ROBERTO HERNÁNDEZ GUERRA

No cabe duda de que los dichos populares reflejan la realidad. Las abuelas nos prevenían con algunos de ellos: “quien con lobos anda, a aullar aprende” y que “a  quien anda entre la miel, algo se le pega”. Pero tal parece que el periodista Carlos Loret de Mola hizo caso omiso a estas recomendaciones y se decidió a trabajar al “alimón”, como dirían los cronistas taurinos, con el payaso Brozo, cuyo humor se caracteriza por el sarcasmo, esto es por la ironía y crueldad con que humilla e insulta a sus objetivos.

Pero a don Carlos, al trabajar como “patiño” del “payaso tenebroso”, lo que se le pegó fue una vena de humorismo involuntario que se caracteriza por hacer reír sin buscarlo. Para muestra basta un botón y éste fue la acusación en uno de sus recientes artículos periodísticos de que las obras que se realizan en Palenque, Chiapas, como parte del proyecto del Tren Maya, tienen como objetivo incrementar la plusvalía de la quinta que Andrés Manuel López Obrador posee por esos rumbos.

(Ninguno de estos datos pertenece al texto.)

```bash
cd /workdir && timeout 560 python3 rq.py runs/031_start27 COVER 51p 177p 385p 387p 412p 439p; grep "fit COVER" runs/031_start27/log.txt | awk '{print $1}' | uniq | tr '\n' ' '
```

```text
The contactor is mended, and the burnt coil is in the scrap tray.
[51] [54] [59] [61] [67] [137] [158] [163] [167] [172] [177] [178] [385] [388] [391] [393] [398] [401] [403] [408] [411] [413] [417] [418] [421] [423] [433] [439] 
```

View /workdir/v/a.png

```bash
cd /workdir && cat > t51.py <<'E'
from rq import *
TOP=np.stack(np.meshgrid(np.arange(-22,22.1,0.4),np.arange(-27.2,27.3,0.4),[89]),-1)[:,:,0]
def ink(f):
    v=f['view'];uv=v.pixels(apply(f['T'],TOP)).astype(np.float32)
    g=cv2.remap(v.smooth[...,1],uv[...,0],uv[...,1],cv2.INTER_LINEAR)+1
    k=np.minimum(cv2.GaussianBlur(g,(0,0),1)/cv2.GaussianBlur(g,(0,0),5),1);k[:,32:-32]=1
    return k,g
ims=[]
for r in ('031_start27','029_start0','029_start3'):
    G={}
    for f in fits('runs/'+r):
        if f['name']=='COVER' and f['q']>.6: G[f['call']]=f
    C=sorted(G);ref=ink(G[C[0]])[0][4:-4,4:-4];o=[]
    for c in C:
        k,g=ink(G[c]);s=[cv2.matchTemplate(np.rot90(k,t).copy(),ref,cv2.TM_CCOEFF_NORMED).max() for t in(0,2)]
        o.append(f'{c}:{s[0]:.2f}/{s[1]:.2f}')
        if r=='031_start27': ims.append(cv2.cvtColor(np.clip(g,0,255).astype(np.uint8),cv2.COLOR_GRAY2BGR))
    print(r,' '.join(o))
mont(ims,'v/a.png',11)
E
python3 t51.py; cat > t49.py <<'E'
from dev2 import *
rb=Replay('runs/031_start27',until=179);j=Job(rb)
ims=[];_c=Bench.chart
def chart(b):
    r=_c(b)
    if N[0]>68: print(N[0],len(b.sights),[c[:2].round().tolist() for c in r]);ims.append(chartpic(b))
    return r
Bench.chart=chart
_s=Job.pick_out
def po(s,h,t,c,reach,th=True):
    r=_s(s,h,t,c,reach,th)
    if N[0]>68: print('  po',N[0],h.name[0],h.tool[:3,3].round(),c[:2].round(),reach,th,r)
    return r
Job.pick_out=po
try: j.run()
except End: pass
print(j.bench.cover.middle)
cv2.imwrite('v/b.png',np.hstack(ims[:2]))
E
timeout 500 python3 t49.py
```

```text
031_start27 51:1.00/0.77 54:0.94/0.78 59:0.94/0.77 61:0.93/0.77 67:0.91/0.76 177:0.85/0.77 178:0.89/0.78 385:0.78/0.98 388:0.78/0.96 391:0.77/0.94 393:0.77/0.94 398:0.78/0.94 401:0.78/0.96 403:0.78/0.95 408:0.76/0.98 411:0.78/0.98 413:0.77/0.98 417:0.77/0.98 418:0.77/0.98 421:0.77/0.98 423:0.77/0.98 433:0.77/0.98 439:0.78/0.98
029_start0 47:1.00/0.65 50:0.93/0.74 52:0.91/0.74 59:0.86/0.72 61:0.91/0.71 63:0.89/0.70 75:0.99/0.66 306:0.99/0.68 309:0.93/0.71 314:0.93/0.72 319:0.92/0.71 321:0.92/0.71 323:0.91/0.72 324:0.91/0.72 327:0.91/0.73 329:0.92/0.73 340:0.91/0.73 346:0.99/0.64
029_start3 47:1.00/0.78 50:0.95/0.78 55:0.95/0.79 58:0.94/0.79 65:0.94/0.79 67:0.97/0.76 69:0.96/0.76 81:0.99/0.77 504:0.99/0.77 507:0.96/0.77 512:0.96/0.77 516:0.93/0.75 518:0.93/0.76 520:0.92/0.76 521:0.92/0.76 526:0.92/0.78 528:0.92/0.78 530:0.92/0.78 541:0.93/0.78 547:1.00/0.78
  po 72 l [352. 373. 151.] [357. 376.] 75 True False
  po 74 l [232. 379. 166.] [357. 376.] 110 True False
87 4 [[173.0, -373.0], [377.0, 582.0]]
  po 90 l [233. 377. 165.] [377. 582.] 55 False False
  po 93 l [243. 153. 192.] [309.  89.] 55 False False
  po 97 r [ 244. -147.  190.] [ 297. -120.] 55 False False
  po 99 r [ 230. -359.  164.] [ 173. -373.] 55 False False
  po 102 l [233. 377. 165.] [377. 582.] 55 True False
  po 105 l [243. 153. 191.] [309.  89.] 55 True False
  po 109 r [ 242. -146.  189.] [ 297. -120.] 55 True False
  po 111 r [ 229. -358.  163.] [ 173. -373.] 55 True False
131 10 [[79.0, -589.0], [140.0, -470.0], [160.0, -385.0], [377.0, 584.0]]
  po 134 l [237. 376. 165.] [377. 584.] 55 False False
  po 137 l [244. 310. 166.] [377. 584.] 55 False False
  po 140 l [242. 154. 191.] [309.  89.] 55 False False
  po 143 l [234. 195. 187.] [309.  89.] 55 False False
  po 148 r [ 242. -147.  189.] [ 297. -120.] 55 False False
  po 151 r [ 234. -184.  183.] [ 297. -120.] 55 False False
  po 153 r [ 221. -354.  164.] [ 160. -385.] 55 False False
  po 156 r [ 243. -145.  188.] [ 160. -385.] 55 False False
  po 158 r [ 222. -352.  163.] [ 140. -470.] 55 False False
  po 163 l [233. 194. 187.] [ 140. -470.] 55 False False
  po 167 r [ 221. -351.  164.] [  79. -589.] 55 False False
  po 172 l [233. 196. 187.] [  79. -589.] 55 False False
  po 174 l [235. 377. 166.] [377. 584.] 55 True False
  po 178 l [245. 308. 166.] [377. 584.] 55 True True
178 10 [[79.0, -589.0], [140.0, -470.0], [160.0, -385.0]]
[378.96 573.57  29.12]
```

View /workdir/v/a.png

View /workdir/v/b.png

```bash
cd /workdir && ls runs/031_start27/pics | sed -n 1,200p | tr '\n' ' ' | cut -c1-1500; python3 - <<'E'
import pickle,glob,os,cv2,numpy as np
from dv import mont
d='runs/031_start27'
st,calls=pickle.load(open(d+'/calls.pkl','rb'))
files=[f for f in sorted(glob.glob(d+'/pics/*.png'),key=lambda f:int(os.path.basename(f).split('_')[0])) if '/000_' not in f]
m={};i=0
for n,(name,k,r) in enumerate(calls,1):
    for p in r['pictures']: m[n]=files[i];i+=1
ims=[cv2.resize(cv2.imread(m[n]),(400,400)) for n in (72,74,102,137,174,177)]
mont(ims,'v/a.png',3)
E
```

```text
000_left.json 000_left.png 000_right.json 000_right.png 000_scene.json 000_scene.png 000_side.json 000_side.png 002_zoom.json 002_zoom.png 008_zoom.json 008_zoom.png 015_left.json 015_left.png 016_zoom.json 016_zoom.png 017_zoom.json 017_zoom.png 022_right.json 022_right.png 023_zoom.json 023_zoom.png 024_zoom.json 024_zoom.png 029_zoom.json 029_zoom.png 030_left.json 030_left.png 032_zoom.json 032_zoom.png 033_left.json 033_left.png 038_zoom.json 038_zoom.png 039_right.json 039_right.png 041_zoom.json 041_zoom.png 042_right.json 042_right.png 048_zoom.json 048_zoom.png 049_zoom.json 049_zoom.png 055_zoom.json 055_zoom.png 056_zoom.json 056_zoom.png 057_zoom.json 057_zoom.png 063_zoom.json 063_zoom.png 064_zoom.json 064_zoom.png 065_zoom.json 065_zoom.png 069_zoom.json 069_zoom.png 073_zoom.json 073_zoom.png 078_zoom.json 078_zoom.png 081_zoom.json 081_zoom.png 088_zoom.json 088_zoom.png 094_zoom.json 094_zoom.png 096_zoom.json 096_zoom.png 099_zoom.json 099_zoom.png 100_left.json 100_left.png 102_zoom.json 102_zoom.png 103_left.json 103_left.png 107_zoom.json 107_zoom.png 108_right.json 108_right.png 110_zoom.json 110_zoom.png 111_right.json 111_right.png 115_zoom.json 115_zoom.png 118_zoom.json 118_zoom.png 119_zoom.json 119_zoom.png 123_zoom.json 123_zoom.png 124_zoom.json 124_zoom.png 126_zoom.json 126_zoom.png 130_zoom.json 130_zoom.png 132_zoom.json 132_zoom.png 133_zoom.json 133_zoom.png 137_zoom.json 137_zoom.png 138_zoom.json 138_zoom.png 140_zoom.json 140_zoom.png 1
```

Pero veamos donde, a nuestro juicio, se puede encontrar lo risible. Considerar que el objetivo de este proyecto ferroviario está ligado a los intereses personales del presidente de la república, es repetir un rumor que se dio en otra época y con un presidente muy diferente, Porfirio Díaz. En aquellos tiempos, las malas lenguas corrieron el rumor de que la construcción del ferrocarril del Istmo tuvo por objeto facilitar la visita del mandatario a la casa de su presunta amante, doña Juana Catalina Romero, ya que la vía pasaba junto a la propiedad de dicha señora. Tan poco serio es esto, como lo que Loret pretende hacernos creer.

Pero hagamos un poco de historia. Doña Juana Cata, como se le llamaba, fue una mujer de gran belleza y especial talento para los negocios. Tuvo amistad con el Coronel Díaz, entonces Jefe del Departamento político del Distrito de Tehuantepec en tiempos de la guerra de Reforma. Posteriormente, cuando la estrella de aquel Porfirio brillaba en el firmamento nacional mantuvo una buena amistad con el  mandatario, pero sin que se supiera de amoríos y desvaríos. La honorable dama, víctima de la maledicencia de antaño, era la mayor comerciante de la región y una innovadora en el desarrollo de la tecnología en sus plantaciones de caña de azúcar.  En una época en que se privilegiaba la sumisión de las mujeres, el éxito económico de una de ellas, fruto de su esfuerzo, era imperdonable. Apetitoso botín para los misóginos de ayer, de hoy y de siempre. Y no sé la razón, pero se me vino a la memoria la imagen de la famosa “reata” de Brozo, a  la que no se le permitía hablar, pero sí exhibir su cuerpo, en el programa del comediante.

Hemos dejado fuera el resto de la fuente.